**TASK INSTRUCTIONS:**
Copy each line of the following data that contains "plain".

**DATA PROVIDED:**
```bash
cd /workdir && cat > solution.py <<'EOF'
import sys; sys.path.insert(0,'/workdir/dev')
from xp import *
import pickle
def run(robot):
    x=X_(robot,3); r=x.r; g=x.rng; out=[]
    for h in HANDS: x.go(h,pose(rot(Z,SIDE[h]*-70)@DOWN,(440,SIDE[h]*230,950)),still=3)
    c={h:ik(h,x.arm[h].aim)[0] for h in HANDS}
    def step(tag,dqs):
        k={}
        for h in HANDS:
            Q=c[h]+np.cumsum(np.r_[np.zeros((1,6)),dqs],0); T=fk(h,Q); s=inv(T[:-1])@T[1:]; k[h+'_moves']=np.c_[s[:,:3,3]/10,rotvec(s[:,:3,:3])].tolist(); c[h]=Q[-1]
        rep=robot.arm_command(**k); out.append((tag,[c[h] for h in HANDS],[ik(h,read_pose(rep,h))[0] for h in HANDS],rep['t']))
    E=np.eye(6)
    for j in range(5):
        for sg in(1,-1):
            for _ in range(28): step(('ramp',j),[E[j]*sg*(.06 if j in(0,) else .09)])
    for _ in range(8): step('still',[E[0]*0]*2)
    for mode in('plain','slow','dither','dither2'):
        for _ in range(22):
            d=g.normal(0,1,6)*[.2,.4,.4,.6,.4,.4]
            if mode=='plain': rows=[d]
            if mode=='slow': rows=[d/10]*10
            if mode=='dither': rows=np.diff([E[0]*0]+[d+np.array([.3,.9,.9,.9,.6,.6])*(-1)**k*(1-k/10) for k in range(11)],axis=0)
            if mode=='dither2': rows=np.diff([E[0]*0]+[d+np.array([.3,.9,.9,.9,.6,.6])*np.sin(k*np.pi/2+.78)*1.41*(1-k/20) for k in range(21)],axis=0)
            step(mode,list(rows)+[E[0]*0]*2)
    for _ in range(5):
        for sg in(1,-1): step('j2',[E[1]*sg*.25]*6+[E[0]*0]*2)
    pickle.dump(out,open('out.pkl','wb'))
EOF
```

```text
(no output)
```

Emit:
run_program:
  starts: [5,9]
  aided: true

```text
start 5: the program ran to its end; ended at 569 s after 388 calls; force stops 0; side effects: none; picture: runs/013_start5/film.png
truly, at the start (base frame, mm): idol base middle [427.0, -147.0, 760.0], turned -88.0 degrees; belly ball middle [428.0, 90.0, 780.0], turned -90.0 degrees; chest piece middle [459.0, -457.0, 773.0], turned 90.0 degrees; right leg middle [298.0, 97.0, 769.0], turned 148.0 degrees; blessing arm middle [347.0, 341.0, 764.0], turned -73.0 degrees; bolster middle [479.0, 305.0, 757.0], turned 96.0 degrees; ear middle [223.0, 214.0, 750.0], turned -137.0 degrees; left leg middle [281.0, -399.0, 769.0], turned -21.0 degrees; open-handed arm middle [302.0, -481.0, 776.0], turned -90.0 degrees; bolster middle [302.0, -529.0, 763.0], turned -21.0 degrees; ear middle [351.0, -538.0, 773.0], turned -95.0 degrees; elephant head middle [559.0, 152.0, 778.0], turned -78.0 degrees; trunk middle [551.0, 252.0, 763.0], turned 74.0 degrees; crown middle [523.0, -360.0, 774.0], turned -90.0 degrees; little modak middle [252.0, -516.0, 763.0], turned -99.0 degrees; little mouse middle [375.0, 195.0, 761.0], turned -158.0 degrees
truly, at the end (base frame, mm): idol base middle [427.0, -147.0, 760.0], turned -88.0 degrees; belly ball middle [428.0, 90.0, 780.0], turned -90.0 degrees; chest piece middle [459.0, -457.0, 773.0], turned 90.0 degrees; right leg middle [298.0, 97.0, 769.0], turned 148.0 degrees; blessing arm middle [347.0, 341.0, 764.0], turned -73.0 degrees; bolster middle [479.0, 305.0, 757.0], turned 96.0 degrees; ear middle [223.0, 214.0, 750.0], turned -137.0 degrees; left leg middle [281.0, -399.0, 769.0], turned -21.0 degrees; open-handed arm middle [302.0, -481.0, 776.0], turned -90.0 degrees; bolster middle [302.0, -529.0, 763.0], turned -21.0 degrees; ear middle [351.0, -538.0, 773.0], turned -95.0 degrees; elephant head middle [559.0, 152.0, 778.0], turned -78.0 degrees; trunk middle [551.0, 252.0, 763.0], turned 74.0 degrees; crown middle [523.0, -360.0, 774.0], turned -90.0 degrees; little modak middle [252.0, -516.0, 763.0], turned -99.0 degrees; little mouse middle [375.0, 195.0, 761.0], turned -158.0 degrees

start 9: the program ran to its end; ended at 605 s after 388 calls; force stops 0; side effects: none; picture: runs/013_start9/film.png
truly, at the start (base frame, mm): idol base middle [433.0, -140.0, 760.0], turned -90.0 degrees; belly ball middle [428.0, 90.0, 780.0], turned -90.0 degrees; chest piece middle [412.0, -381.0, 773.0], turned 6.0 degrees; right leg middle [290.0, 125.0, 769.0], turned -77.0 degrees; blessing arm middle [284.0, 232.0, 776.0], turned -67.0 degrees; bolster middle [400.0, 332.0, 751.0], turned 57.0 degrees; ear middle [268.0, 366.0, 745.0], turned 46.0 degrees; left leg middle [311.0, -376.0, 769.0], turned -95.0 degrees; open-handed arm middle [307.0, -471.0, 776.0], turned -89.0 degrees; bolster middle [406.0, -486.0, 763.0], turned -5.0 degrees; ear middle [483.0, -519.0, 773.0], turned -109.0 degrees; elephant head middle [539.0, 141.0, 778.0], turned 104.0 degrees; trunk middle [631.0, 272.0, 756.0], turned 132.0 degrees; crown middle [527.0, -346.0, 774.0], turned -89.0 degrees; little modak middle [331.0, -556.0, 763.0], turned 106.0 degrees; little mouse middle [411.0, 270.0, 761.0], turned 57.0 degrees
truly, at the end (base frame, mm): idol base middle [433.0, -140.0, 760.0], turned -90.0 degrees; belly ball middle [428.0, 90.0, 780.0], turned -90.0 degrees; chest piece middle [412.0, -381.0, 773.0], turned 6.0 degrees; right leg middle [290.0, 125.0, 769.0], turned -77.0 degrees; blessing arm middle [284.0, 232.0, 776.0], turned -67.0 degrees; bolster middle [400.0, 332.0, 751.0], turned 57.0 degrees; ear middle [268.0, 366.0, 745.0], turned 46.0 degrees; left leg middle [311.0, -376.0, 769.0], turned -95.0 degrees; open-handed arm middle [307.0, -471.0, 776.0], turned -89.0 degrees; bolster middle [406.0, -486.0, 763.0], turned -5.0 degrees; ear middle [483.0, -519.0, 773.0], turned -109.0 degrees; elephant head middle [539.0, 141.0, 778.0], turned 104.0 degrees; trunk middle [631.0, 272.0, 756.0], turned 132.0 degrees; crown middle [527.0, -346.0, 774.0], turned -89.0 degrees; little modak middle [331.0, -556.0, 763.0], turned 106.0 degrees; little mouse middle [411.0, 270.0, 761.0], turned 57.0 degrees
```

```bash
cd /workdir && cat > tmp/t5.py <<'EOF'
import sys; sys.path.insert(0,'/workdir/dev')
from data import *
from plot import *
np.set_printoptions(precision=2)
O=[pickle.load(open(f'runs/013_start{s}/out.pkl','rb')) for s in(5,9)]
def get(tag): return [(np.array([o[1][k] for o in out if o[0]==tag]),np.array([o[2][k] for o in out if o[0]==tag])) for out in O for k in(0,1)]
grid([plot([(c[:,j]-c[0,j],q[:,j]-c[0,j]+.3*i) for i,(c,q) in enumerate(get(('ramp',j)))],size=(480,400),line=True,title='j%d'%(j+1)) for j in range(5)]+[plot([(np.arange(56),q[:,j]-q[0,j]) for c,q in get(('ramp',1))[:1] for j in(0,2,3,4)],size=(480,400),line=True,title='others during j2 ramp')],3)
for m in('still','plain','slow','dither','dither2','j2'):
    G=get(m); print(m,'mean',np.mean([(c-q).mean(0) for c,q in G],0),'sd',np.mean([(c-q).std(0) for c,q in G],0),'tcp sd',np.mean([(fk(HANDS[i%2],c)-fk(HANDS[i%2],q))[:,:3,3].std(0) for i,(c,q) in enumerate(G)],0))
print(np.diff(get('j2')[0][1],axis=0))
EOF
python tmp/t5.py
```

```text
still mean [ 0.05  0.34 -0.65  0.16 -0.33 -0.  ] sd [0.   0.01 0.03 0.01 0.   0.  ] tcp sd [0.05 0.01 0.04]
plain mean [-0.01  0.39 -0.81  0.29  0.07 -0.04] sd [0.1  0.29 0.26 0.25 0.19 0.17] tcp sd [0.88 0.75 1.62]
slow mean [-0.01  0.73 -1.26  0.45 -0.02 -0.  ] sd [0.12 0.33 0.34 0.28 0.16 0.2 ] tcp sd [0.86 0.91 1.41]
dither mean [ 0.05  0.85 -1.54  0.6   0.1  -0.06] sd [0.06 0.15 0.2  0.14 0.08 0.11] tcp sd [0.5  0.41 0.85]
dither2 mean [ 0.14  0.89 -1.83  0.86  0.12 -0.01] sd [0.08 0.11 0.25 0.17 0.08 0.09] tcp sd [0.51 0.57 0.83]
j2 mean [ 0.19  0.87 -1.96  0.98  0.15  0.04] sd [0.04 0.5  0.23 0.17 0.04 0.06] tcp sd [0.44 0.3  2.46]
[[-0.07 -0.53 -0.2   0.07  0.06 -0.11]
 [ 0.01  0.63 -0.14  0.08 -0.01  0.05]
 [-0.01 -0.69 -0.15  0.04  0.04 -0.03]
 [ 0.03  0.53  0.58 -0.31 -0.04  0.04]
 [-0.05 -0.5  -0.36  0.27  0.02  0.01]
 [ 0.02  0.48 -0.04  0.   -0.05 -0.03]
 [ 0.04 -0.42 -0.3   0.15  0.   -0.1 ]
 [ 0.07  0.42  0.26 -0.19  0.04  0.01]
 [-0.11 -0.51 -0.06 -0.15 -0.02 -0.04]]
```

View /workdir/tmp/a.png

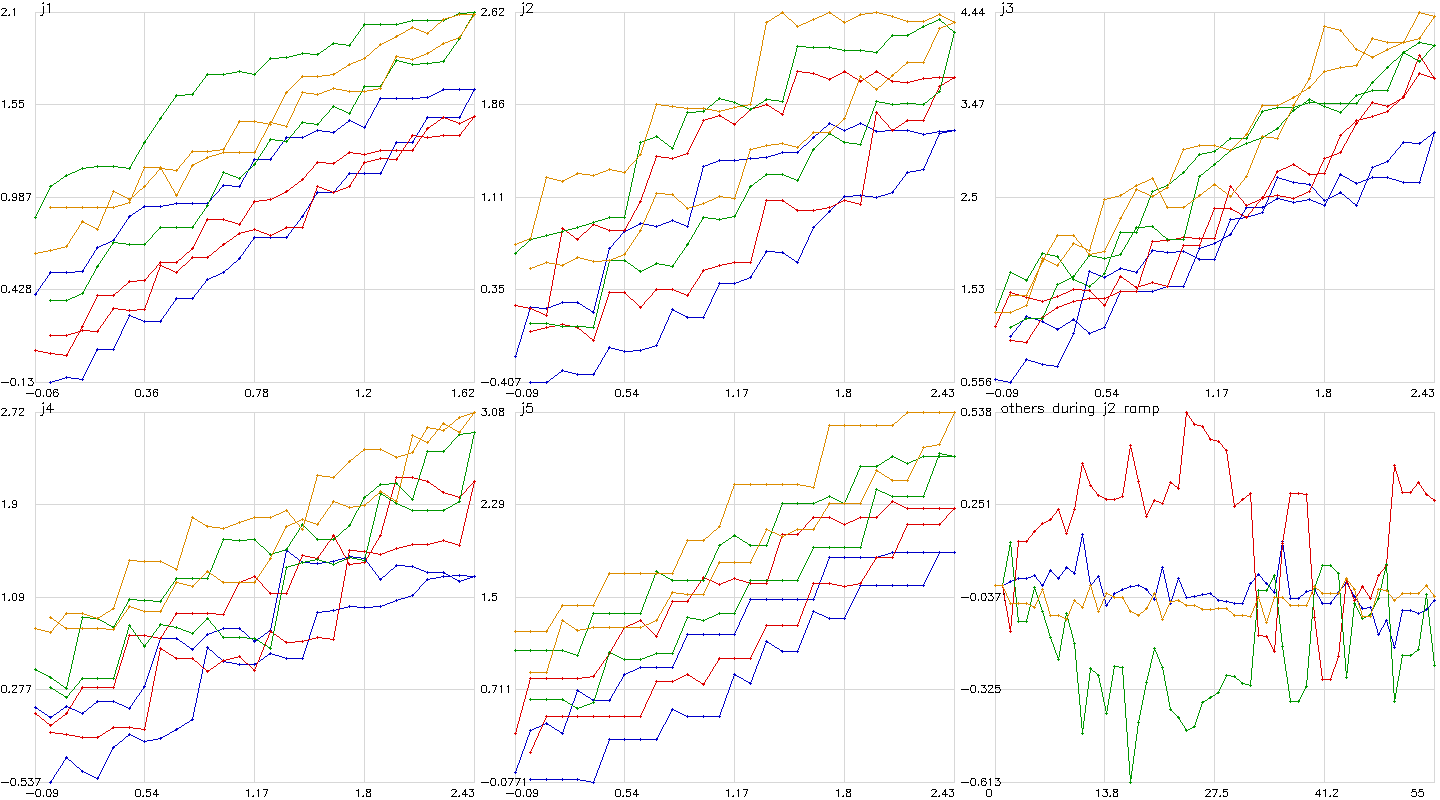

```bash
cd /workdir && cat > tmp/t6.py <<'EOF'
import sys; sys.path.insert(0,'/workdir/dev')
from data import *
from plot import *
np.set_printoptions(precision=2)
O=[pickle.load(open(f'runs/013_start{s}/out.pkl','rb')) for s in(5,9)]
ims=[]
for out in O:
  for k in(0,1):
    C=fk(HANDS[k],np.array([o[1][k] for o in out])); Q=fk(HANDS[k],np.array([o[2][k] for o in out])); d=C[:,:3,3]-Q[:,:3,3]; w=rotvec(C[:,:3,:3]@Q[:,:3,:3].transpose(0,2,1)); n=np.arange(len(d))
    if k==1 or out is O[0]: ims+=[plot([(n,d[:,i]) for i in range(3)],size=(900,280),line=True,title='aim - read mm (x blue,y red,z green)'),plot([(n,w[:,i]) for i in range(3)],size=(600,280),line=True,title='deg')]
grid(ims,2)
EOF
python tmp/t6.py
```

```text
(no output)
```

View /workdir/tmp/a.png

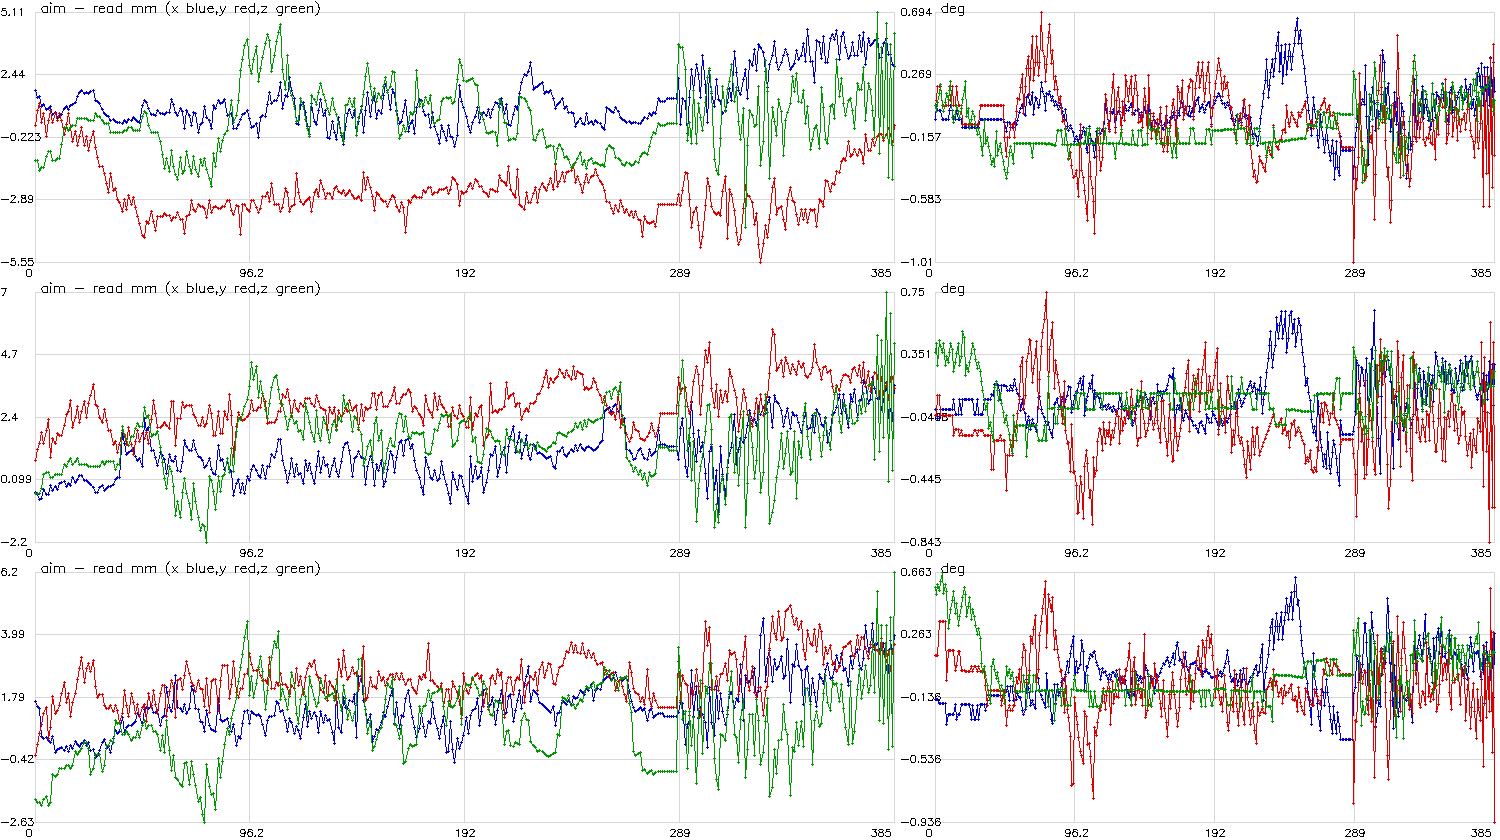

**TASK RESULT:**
    for mode in('plain','slow','dither','dither2'):
            if mode=='plain': rows=[d]
for m in('still','plain','slow','dither','dither2','j2'):
plain mean [-0.01  0.39 -0.81  0.29  0.07 -0.04] sd [0.1  0.29 0.26 0.25 0.19 0.17] tcp sd [0.88 0.75 1.62]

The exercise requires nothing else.